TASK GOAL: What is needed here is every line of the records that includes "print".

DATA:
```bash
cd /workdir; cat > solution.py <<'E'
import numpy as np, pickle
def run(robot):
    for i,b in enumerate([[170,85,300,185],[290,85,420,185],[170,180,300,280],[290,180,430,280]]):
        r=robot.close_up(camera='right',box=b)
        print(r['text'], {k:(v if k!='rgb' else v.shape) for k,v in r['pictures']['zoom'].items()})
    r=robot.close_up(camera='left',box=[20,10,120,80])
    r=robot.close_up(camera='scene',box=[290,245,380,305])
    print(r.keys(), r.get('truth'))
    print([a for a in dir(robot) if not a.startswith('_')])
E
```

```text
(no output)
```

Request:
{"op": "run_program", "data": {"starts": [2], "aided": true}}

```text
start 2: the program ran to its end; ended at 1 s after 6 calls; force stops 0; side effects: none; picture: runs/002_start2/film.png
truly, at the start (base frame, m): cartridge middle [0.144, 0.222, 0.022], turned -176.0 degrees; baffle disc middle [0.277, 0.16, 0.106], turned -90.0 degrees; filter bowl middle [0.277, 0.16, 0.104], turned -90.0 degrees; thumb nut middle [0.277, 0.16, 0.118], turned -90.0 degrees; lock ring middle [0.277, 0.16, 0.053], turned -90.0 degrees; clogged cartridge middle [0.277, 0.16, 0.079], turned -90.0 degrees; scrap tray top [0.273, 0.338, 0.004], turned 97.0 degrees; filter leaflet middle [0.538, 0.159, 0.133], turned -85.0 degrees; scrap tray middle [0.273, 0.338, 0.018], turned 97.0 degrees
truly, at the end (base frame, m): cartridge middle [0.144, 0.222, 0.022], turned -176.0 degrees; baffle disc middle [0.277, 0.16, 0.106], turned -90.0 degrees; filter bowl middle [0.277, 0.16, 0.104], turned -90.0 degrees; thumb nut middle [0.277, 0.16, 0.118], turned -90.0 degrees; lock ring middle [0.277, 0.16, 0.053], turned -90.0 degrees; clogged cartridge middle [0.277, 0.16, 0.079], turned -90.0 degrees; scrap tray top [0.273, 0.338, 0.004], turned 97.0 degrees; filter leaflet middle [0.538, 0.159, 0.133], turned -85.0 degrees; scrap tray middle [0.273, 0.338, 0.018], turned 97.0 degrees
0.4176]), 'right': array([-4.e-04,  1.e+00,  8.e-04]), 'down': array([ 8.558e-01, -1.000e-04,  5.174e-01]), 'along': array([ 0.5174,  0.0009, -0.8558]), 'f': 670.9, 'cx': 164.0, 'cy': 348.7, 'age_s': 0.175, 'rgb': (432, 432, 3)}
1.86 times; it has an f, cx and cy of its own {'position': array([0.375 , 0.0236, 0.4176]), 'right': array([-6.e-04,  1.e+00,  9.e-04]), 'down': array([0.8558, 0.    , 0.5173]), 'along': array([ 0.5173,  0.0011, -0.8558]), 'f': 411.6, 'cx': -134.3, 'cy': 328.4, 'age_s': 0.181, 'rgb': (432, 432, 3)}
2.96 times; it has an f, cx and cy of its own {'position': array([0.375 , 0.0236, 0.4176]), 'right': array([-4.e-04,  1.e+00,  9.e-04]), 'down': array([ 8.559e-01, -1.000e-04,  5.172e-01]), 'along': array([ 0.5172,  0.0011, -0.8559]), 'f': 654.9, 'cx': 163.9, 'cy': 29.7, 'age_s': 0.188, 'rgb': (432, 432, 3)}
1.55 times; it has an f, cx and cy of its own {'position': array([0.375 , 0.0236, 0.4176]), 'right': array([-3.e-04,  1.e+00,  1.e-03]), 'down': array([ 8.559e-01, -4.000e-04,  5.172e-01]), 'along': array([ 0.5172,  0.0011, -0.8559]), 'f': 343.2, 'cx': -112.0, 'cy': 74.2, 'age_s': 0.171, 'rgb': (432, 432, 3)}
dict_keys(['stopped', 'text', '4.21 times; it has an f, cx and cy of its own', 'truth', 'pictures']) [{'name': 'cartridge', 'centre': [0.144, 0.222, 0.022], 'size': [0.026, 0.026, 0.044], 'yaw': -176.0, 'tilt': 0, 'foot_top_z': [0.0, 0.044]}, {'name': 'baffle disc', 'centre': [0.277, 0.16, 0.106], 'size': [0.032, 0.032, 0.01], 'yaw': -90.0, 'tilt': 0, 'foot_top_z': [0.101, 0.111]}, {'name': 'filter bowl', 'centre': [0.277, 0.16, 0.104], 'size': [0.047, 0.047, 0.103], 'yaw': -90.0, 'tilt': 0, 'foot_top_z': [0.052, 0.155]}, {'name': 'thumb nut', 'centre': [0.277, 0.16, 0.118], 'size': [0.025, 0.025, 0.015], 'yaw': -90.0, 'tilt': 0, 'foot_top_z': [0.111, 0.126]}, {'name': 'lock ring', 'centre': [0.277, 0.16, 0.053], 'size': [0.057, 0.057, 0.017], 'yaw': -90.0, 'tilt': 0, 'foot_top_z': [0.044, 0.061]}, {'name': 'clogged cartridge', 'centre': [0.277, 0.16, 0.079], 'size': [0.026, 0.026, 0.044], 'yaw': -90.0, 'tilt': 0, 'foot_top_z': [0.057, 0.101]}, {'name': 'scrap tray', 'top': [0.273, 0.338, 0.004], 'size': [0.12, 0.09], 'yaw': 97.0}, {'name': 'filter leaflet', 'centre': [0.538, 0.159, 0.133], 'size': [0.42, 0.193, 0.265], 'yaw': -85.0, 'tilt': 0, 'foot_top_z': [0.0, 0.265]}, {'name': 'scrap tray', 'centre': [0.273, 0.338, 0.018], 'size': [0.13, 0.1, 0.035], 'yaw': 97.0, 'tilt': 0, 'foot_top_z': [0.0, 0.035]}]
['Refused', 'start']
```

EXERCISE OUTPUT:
        print(r['text'], {k:(v if k!='rgb' else v.shape) for k,v in r['pictures']['zoom'].items()})
    print(r.keys(), r.get('truth'))
    print([a for a in dir(robot) if not a.startswith('_')])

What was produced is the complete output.